Night Ride Home (Geffen, 1991) finds Mitchell in a soulful mood, boasting a voice that has rarely been so warm and elastic. The humble overture of Night Ride Home sets the "domestic" tone. A couple of intruiguing meditations like Passion Play, with hypnotic guitar work, and Nothing Can Be Done, almost a neurotic version of Crosby Stills Nash & Young, and the harrowing, autobiographical account of sexual abuse of Cherokee Louise, take a few chances, but mostly Mitchell plays it safe with mellow tunes wrapped in charming arrangements such as Windfall and The Only Joy In Town. Of the two major work-outs, Slouching Towards Bethlehem is haunted by syncopated percussions, distant echoes and dancing guitar, while Come in From the Cold rolls gently in a soundscape of Enya-esque vocal effects and droning instruments. Mitchell is still faithful to her classic style (by the erratic standards of her colleagues), but seems to have re-discovered the power of melody and wed it to a more passionate perception of life. She has never sounded so "black" as in the closing Two Grey Rooms, one of her most challenging vocal exercises. This is easily her best album since Hejira.

Turbulent Indigo (Reprise, 1994), which almost stands as a sociopolitical concept album, is a weaker album, despite the fact that the arrangements are among the most sophisticated of her career. Turbulent Indigo is to Night Ride Home what Court And Spark was to Blue. The overall feeling is one of a priestess lecturing people from her pedestal. Where Night Ride Home was pure, palpable emotion, Turbulent Indigo is condescending attitude. That said, How Do You Stop is one of her simplest and most effective melodies, and she continues to take vocal chances in Last Chance Lost, another of her "black" songs (songs permeated by the feeling of black music). The jazz-rock instrumental wrapping is particularly charming in Sunny Sunday, that could have fit on Van Morrison's Moondance, and the sonic choreography is chillingly suspenseful in Sex Kills. But the heavy atmospheres of Turbulent Indigo, Borderline, The Magdelaine Laundries are more about ideas than music. The peak of pathos is reached at the end, with the lengthy The Sire Of Sorrow, featuring Wayne Shorter on sax, that reenacts the magic of her inner travelogues.

Unfortunately, Taming the Tiger (Reprise, 1998) was a mediocre collection, the Wild Things Run Fast of this phase.

Both Sides Now (Reprise, 2000) is an album of orchestral ballads, mostly jazz and pop covers.

In august 2000, Mitchell held the first retrospective of her paintings.

Travelogue (Nonesuch, 2002) is a two-disc anthology.

Coming almost a decade after the last studio album of original material, Shine (2007) proved that Mitchell had lost her inspiration.
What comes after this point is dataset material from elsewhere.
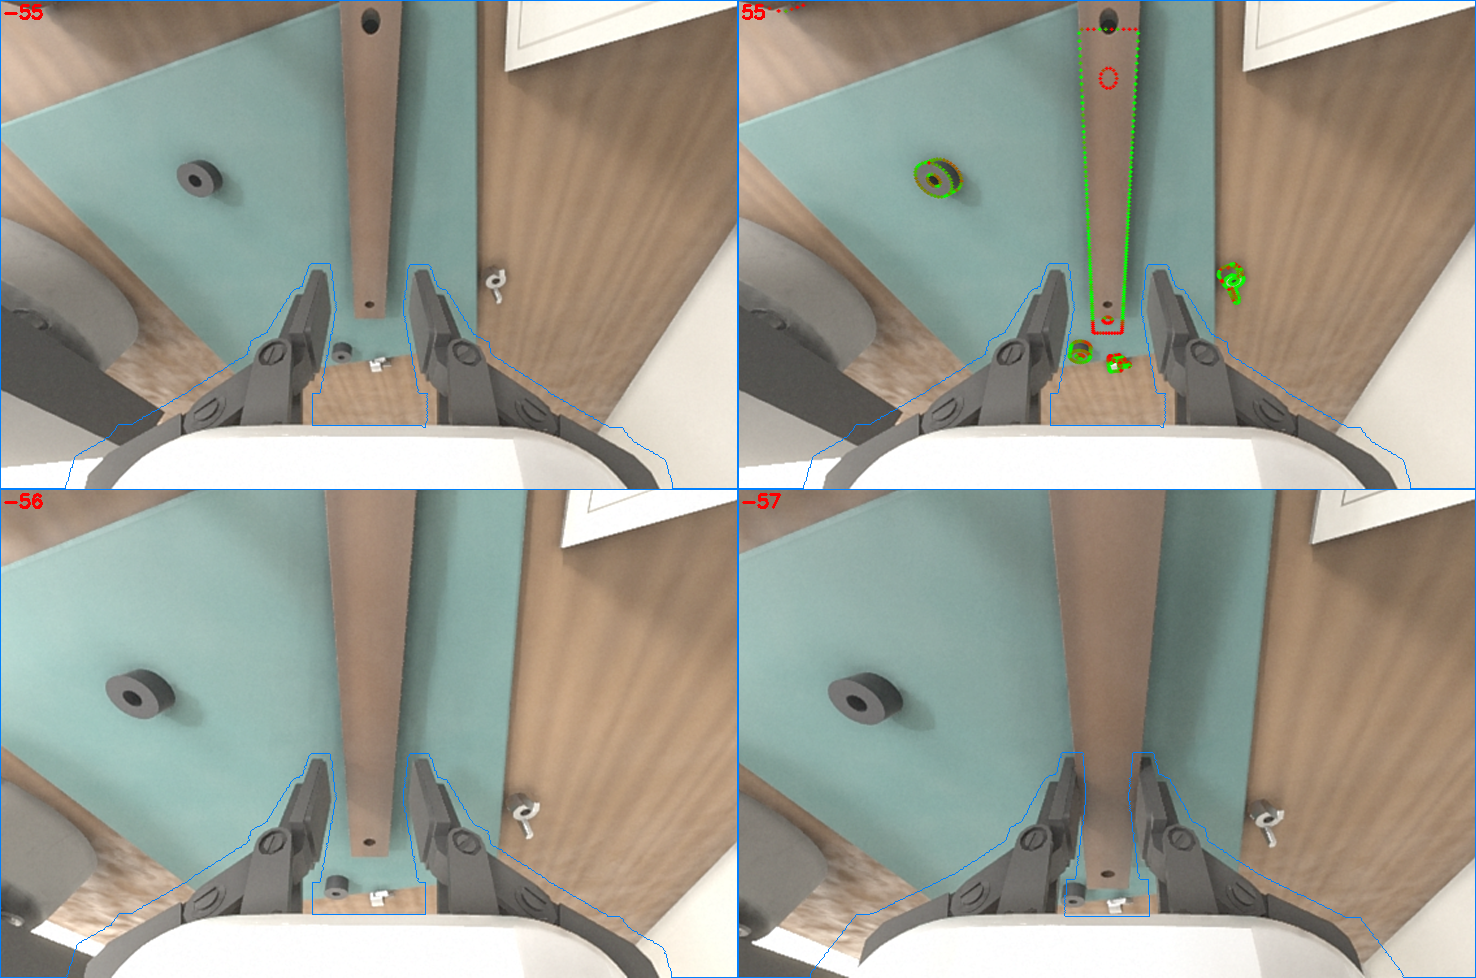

She had become the easy-listening muse (the instrumental overture One Week Last Summer, the laid-back Shine) of which she had been the antithesis in her heydays. Her vocals are opaque at best (certainly not suited for this kind of ballads) and her lyrics are so predictable that at times she sounds like the stereotypical grandmother nagging at everything new in society. Night of the Iguana displays the class of the consummate storyteller (and of a brainy guitar player), but it's the exception, not the rule.

Joni Mitchell suffered a brain aneurysm in 2015 and de facto retired from music.